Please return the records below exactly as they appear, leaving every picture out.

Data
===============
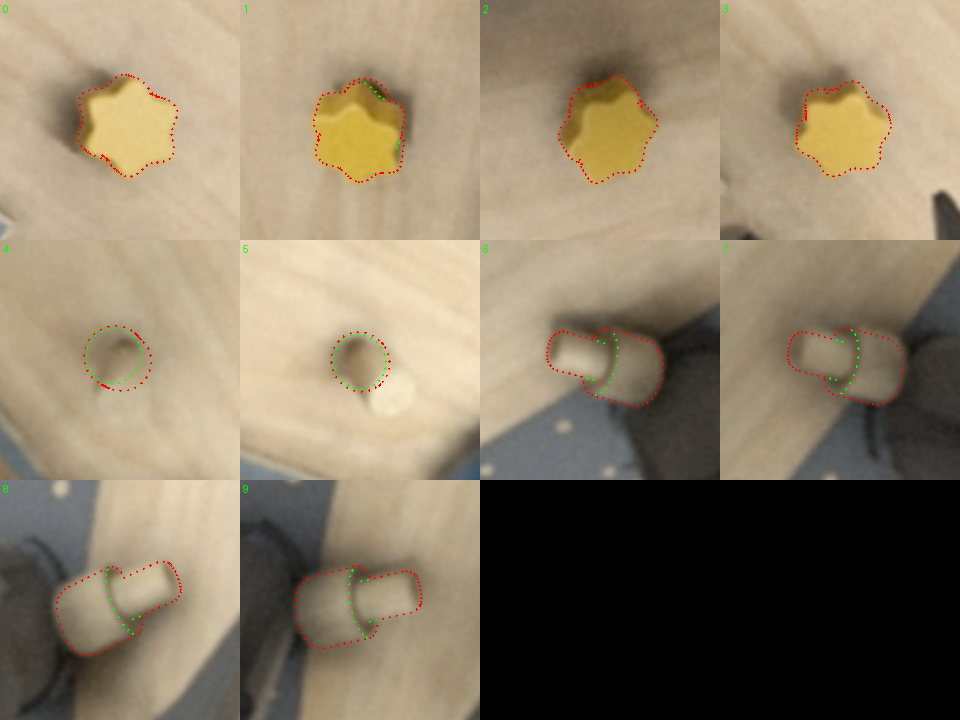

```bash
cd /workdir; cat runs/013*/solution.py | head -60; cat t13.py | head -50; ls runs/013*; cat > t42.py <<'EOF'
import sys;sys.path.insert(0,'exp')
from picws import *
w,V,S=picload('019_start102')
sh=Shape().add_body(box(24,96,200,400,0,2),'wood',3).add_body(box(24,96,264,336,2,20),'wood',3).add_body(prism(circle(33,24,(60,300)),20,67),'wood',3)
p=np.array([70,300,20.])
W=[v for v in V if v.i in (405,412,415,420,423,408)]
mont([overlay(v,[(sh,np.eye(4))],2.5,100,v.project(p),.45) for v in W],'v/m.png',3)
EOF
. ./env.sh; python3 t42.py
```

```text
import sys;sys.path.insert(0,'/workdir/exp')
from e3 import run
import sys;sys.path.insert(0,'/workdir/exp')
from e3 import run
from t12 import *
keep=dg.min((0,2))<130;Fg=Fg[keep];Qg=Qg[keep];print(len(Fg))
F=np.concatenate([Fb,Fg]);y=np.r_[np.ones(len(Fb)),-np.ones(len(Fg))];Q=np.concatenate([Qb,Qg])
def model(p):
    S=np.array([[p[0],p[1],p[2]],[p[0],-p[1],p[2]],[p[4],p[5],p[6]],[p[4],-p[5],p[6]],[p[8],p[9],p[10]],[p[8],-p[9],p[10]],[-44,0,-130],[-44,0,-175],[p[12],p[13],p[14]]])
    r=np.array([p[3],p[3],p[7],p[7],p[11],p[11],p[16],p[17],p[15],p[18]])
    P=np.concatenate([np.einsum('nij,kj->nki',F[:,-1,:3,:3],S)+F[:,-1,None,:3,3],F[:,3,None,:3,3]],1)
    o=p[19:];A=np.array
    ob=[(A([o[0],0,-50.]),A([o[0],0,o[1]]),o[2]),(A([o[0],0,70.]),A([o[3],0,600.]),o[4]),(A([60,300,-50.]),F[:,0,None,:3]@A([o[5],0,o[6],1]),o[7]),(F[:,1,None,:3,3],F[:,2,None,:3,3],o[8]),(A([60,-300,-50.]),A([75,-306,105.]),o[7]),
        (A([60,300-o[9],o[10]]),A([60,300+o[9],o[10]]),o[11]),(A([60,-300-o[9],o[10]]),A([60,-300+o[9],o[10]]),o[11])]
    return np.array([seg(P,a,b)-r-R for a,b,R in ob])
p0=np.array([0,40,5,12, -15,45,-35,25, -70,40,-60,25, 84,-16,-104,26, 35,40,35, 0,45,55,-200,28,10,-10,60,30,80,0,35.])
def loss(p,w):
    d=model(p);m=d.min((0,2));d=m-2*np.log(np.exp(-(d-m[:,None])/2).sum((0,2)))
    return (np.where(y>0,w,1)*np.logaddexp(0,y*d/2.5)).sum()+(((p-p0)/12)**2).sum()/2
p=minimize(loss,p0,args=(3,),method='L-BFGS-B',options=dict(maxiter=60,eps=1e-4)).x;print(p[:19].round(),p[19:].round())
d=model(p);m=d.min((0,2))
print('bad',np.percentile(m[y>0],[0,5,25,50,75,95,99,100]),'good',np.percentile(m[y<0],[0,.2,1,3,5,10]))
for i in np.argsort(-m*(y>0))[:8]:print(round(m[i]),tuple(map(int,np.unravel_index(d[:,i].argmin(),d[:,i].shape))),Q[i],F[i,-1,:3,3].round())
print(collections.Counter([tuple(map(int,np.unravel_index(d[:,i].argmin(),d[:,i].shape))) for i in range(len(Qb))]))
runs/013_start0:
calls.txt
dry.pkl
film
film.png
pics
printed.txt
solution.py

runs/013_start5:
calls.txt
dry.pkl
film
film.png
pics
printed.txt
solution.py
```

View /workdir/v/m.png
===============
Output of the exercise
```bash
cd /workdir; cat runs/013*/solution.py | head -60; cat t13.py | head -50; ls runs/013*; cat > t42.py <<'EOF'
import sys;sys.path.insert(0,'exp')
from picws import *
w,V,S=picload('019_start102')
sh=Shape().add_body(box(24,96,200,400,0,2),'wood',3).add_body(box(24,96,264,336,2,20),'wood',3).add_body(prism(circle(33,24,(60,300)),20,67),'wood',3)
p=np.array([70,300,20.])
W=[v for v in V if v.i in (405,412,415,420,423,408)]
mont([overlay(v,[(sh,np.eye(4))],2.5,100,v.project(p),.45) for v in W],'v/m.png',3)
EOF
. ./env.sh; python3 t42.py
```

```text
import sys;sys.path.insert(0,'/workdir/exp')
from e3 import run
import sys;sys.path.insert(0,'/workdir/exp')
from e3 import run
from t12 import *
keep=dg.min((0,2))<130;Fg=Fg[keep];Qg=Qg[keep];print(len(Fg))
F=np.concatenate([Fb,Fg]);y=np.r_[np.ones(len(Fb)),-np.ones(len(Fg))];Q=np.concatenate([Qb,Qg])
def model(p):
    S=np.array([[p[0],p[1],p[2]],[p[0],-p[1],p[2]],[p[4],p[5],p[6]],[p[4],-p[5],p[6]],[p[8],p[9],p[10]],[p[8],-p[9],p[10]],[-44,0,-130],[-44,0,-175],[p[12],p[13],p[14]]])
    r=np.array([p[3],p[3],p[7],p[7],p[11],p[11],p[16],p[17],p[15],p[18]])
    P=np.concatenate([np.einsum('nij,kj->nki',F[:,-1,:3,:3],S)+F[:,-1,None,:3,3],F[:,3,None,:3,3]],1)
    o=p[19:];A=np.array
    ob=[(A([o[0],0,-50.]),A([o[0],0,o[1]]),o[2]),(A([o[0],0,70.]),A([o[3],0,600.]),o[4]),(A([60,300,-50.]),F[:,0,None,:3]@A([o[5],0,o[6],1]),o[7]),(F[:,1,None,:3,3],F[:,2,None,:3,3],o[8]),(A([60,-300,-50.]),A([75,-306,105.]),o[7]),
        (A([60,300-o[9],o[10]]),A([60,300+o[9],o[10]]),o[11]),(A([60,-300-o[9],o[10]]),A([60,-300+o[9],o[10]]),o[11])]
    return np.array([seg(P,a,b)-r-R for a,b,R in ob])
p0=np.array([0,40,5,12, -15,45,-35,25, -70,40,-60,25, 84,-16,-104,26, 35,40,35, 0,45,55,-200,28,10,-10,60,30,80,0,35.])
def loss(p,w):
    d=model(p);m=d.min((0,2));d=m-2*np.log(np.exp(-(d-m[:,None])/2).sum((0,2)))
    return (np.where(y>0,w,1)*np.logaddexp(0,y*d/2.5)).sum()+(((p-p0)/12)**2).sum()/2
p=minimize(loss,p0,args=(3,),method='L-BFGS-B',options=dict(maxiter=60,eps=1e-4)).x;print(p[:19].round(),p[19:].round())
d=model(p);m=d.min((0,2))
print('bad',np.percentile(m[y>0],[0,5,25,50,75,95,99,100]),'good',np.percentile(m[y<0],[0,.2,1,3,5,10]))
for i in np.argsort(-m*(y>0))[:8]:print(round(m[i]),tuple(map(int,np.unravel_index(d[:,i].argmin(),d[:,i].shape))),Q[i],F[i,-1,:3,3].round())
print(collections.Counter([tuple(map(int,np.unravel_index(d[:,i].argmin(),d[:,i].shape))) for i in range(len(Qb))]))
runs/013_start0:
calls.txt
dry.pkl
film
film.png
pics
printed.txt
solution.py

runs/013_start5:
calls.txt
dry.pkl
film
film.png
pics
printed.txt
solution.py
```

View /workdir/v/m.png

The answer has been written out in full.